Bilan : Miser sur le végétal et réduire le travail du sol pour gagner en performance

 

En conclusion, nos résultats mettent en évidence l’intérêt du TCS par rapport au Labour sur les points suivants :

  • La vigueur de levée
  • Le rendement net commercialisable (surtout avec une Fraise plutôt qu’avec une Rotative)
  • Le temps de travail

Nos résultats montrent également que le Labour et le Pré-Buttage ont des vigueurs de levée et des rendements similaires mais que les Pré-Buttages permettent un gain de temps considérables en comparaison au labour (-38min/ha en Fraisé et -98min/ha en Non Fraisé).

Ces résultats sont représentatifs d’une seule année d’expérimentation dans des conditions données. Ils nécessitent donc d’être consolidés avec d’autres années d’observation mais ils sont encourageants en faveur de la diminution du travail du sol.

 

Continuer à capitaliser des données pour un maximum de fiabilité

 

C’est ce que nous ambitionnons de faire au cours de l’année 2023. Quatre parcelles seront suivies sur la même thématique travail du sol, dont deux d’entre-elles où nous nous concentreront d’avantage sur la problématique « eau ».

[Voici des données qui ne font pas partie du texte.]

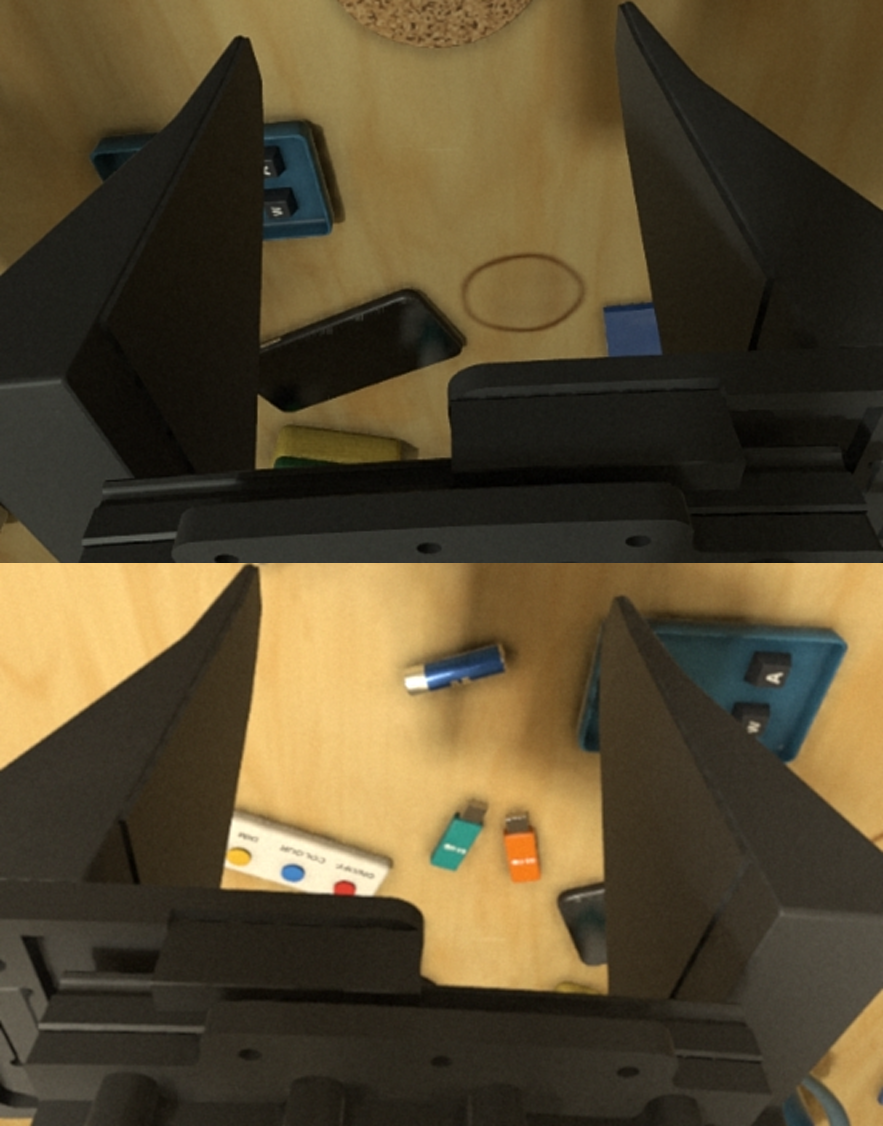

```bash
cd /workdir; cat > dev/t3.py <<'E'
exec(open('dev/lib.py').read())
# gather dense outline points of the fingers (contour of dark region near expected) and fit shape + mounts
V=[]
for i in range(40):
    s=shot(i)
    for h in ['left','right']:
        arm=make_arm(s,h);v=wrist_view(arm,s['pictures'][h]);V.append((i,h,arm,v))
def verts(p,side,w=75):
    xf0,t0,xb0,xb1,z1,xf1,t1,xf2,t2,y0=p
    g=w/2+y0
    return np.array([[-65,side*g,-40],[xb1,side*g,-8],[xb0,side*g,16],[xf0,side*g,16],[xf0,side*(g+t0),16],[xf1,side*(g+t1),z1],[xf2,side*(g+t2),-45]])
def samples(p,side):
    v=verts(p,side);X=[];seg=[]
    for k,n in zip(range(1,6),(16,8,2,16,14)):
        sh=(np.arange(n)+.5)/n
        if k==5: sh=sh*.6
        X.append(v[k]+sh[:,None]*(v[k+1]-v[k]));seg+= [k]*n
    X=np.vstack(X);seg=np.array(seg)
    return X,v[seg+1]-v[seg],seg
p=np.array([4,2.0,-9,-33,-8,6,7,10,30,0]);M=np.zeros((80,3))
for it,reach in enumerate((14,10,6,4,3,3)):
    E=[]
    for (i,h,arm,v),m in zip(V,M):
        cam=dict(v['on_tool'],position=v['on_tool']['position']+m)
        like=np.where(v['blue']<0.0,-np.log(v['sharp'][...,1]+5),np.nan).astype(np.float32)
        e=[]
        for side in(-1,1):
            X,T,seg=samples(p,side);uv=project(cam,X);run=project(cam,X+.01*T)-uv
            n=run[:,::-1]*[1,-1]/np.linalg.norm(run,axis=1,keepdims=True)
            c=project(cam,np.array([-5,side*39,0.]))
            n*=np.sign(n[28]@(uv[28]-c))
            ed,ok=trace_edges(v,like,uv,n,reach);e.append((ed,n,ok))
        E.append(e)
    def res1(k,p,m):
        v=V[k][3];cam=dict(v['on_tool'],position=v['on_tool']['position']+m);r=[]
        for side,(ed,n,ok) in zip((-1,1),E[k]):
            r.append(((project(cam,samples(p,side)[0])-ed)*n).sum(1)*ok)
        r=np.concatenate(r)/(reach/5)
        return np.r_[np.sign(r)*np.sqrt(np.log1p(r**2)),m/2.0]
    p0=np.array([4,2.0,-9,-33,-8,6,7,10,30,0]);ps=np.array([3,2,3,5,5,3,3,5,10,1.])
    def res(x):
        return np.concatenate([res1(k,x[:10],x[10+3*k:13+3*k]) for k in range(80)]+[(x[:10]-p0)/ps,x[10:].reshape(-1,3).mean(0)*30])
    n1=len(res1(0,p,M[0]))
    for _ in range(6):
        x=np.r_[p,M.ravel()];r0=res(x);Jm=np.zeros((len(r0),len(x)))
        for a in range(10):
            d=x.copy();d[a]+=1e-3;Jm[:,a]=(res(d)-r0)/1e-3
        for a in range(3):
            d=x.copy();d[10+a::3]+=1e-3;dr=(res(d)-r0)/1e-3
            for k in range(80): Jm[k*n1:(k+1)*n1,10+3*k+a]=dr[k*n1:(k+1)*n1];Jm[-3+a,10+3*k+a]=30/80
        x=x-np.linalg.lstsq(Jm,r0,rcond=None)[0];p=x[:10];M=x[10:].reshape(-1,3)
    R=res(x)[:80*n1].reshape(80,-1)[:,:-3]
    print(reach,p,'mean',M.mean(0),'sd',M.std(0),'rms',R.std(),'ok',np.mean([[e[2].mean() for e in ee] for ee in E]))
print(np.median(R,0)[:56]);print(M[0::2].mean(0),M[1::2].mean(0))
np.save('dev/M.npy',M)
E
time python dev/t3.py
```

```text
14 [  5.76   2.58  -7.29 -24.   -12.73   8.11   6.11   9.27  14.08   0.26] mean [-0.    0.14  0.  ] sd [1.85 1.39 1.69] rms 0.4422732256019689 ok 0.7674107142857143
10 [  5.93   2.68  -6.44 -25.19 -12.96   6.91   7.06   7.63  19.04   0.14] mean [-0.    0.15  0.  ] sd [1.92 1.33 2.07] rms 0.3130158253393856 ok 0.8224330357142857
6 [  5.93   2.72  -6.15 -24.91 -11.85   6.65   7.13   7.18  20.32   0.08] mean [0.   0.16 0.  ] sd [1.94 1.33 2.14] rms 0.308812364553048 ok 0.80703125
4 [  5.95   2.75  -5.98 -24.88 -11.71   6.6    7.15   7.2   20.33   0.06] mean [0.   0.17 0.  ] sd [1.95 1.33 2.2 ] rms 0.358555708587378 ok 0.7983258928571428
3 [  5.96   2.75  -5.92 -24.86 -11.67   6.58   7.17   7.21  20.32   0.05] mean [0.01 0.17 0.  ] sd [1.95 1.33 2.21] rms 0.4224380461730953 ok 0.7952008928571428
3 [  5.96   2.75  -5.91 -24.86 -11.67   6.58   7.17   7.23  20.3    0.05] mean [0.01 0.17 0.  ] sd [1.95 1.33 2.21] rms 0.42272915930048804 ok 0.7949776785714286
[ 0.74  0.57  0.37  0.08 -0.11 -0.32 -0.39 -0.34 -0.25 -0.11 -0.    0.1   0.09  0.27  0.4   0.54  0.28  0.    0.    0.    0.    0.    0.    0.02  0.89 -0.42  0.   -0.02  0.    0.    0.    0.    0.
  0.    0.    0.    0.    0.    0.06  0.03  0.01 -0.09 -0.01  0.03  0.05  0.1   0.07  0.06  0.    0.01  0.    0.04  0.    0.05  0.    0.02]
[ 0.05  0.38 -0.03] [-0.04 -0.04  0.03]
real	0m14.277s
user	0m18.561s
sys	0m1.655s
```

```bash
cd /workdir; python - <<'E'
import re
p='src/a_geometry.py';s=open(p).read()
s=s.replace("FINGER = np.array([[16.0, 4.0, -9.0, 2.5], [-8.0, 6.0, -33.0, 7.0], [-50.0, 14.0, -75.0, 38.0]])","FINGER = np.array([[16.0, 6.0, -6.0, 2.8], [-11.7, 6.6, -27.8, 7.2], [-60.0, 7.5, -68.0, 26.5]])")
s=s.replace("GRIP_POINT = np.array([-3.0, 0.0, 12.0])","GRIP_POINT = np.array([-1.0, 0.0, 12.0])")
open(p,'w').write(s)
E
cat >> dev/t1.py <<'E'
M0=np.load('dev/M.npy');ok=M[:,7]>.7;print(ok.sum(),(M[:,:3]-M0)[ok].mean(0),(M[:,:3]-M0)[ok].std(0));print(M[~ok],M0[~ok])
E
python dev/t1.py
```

En effet, il se pourrait que l’impact neutre ou positif du non-labour sur le rendement puisse s’expliquer par une meilleure préservation de l’humidité du sol. Sachant que 88% des variations de rendement sont dues aux précipitations lors du cycle de la pomme de terre (Jiang et al., 2021), il nous paraît pertinent d’étudier l’aspect de la ressource en eau.

 

Nous mènerons donc cette année un essai centré sur l’étude de la ressource hydrique en fonction du travail du sol (Labour et TCS) en pomme de terre. L’objectif est ainsi de déterminer si les différences de rendement s’expliquent par une meilleure rétention de l’eau en TCS par rapport au Labour.